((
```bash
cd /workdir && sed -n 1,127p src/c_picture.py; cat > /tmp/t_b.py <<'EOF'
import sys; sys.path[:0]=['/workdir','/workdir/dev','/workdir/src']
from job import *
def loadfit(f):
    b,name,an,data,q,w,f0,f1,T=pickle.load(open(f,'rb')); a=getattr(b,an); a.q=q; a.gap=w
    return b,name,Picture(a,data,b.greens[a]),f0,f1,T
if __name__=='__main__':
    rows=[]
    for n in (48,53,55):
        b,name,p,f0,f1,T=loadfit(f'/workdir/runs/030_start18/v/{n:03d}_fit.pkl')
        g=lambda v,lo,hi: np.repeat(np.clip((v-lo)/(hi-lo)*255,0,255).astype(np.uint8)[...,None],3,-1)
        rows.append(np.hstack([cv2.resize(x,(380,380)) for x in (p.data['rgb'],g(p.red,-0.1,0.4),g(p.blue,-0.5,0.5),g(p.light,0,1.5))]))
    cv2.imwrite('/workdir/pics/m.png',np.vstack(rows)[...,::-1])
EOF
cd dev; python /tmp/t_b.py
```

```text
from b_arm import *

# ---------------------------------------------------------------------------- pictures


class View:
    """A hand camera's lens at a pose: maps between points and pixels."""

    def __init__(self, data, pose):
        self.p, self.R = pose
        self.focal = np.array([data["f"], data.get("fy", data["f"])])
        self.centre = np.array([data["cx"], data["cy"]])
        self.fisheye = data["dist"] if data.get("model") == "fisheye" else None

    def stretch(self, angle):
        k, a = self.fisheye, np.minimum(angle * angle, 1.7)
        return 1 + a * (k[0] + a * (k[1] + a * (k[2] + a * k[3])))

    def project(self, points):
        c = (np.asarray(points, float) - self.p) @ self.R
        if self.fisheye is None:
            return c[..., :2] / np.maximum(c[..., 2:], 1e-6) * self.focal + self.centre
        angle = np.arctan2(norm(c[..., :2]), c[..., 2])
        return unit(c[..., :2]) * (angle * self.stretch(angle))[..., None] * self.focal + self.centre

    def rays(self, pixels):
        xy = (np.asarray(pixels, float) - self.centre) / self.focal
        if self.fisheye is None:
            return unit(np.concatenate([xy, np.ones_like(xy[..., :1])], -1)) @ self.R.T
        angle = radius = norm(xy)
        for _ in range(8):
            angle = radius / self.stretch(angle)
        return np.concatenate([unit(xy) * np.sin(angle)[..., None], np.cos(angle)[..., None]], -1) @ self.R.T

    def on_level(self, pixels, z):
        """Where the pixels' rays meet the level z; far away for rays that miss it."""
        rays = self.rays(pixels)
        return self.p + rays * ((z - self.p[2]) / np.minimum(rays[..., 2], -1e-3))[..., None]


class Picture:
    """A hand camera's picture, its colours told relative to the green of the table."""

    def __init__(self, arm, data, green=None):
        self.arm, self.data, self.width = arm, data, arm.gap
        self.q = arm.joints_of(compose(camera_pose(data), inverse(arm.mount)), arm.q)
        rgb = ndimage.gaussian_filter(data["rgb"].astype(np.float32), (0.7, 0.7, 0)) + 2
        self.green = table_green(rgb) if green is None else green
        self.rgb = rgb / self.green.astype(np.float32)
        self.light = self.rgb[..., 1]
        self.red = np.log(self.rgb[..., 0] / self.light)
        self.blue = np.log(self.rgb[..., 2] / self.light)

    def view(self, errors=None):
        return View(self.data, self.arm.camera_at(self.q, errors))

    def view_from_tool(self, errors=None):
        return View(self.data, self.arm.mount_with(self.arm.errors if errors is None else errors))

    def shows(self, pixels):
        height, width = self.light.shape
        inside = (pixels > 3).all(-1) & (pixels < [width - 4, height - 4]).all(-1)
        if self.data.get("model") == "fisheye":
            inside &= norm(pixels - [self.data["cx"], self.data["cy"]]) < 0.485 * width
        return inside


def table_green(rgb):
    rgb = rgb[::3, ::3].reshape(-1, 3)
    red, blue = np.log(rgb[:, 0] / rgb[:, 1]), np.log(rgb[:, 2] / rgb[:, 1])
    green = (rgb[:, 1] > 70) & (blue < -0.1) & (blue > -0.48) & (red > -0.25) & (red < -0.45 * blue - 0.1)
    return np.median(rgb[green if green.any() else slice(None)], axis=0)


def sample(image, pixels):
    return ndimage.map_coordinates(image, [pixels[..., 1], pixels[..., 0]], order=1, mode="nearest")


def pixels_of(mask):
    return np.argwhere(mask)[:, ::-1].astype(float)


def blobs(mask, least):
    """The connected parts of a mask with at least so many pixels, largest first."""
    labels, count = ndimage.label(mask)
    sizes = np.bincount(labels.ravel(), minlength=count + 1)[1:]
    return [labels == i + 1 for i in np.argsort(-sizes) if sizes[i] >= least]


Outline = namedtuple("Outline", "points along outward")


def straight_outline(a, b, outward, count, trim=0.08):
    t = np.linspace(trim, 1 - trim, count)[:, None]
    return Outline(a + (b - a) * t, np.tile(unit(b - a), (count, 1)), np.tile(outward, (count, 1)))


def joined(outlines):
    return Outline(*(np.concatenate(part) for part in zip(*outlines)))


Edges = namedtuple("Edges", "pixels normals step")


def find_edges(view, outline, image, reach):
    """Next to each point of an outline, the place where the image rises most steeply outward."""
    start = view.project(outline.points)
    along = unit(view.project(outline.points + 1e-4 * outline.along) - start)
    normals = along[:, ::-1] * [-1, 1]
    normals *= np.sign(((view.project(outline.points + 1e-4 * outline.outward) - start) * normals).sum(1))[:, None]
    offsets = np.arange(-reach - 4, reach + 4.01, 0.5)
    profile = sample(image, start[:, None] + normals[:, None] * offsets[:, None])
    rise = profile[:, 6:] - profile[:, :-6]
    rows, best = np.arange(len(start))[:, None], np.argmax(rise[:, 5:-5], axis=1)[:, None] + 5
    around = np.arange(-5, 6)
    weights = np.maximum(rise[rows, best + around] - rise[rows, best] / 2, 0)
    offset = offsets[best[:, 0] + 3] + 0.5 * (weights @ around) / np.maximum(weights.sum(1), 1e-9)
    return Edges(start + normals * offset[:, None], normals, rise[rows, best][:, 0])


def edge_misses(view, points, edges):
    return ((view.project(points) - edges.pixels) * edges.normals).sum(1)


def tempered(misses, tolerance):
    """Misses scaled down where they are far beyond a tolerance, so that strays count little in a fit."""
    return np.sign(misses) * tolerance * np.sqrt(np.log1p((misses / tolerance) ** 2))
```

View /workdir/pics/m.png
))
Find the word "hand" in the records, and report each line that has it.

    """A hand camera's lens at a pose: maps between points and pixels."""
    """A hand camera's picture, its colours told relative to the green of the table."""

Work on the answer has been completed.